In Caritas in Veritate, Benedict XVI also centers the theme: natural law is the ethical wisdom of humanity, a solid foundation for all cultural, religious, and political dialogue. Adherence to this law written in the hearts is the basis for all constructive social collaboration.[6] In 2010, acknowledging the work done and urging its development to continue, Benedict XVI once again referred to natural law in his annual address to the International Theological Commission.[7]
«if this point were not considered, one could think that autonomous morality is simply a new way of explaining the traditional notion of natural law. However, there is an essential difference between the traditional conception and autonomous morality. Indeed, the doctrine of natural law affirms that human intellect is naturally competent to formulate the demands that relate to the realm of worldly action in principle, but it by no means asserts that this competence is exclusive and excluding, while the exclusion of Faith and the Magisterium in matters of natural law is precisely the essential novelty of autonomous morality. Therefore, the object of discernment is not the capacity of the intellect to actively formulate moral demands, but rather the way of conceiving the nature and foundation of this capacity, which the Autonomous Morality conceives as exclusive of any other competence».[19]
Advocating for the recovery of natural law is nothing other than placing practical rationality at the center of reflection. Hence the perennial relevance of Veritatis Splendor thirty years after its publication. Indeed, as I will argue in this paper, the core that explains the internal unity, conceptual articulation, and doctrinal scope of the teaching of Veritatis Splendor is moral autonomy, which directly refers to practical rationality, whose metaphysical-theological foundation is natural law.
Veritatis Splendor acknowledges that some positive demands in positions claiming moral autonomy belong to the best tradition of catholic thought.
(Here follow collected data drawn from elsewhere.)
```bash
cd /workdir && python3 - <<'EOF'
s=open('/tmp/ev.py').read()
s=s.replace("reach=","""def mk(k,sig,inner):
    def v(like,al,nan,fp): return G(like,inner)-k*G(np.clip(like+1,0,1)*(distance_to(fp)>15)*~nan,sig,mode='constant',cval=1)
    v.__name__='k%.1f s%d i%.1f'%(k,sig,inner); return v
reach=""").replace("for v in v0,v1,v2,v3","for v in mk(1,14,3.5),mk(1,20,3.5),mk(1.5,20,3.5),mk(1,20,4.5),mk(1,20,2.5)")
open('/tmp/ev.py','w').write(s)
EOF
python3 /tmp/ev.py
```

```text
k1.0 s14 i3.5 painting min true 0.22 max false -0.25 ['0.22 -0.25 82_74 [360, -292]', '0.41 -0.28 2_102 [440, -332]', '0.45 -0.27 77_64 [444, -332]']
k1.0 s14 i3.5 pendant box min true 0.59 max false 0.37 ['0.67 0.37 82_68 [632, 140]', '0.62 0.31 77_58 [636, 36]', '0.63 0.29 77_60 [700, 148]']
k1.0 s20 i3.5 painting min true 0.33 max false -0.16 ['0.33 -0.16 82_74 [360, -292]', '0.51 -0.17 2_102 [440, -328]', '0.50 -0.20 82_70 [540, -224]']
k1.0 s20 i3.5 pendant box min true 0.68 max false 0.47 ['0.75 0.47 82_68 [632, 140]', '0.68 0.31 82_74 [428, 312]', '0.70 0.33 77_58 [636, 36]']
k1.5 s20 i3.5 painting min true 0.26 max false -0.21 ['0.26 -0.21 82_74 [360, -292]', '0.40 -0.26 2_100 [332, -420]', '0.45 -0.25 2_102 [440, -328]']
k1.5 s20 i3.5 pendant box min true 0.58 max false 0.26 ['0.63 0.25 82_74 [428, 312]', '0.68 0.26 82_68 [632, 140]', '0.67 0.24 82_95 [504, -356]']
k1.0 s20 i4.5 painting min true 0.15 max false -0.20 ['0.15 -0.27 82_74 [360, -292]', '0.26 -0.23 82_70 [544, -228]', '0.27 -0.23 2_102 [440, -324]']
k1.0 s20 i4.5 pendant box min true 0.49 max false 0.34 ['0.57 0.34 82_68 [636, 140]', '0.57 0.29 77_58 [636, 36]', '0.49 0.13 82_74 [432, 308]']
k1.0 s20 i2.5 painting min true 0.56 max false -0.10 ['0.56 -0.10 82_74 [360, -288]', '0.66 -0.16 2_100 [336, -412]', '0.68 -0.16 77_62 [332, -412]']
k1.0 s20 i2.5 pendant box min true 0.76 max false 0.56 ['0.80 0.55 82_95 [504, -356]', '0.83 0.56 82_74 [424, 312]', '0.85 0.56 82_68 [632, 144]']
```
On the one hand, the rational, universally understandable, and communicable character of the moral norms corresponding to the realm of natural moral law, and on the other hand, reaffirming the internal character of the ethical demands that derive from that same law (no. 36). However, the theme of natural law is not simple. As a moral theory, natural law developed on two intimately related levels. There is the metaphysical-dogmatic level, in which natural law underpins the normative role of practical reason (or, the ultimate metaphysical foundation of moral autonomy), and there is the mode of interpreting the exercise of practical reason: how the subject can discern the moral value of their actions; namely, how natural law manifests in moral knowledge.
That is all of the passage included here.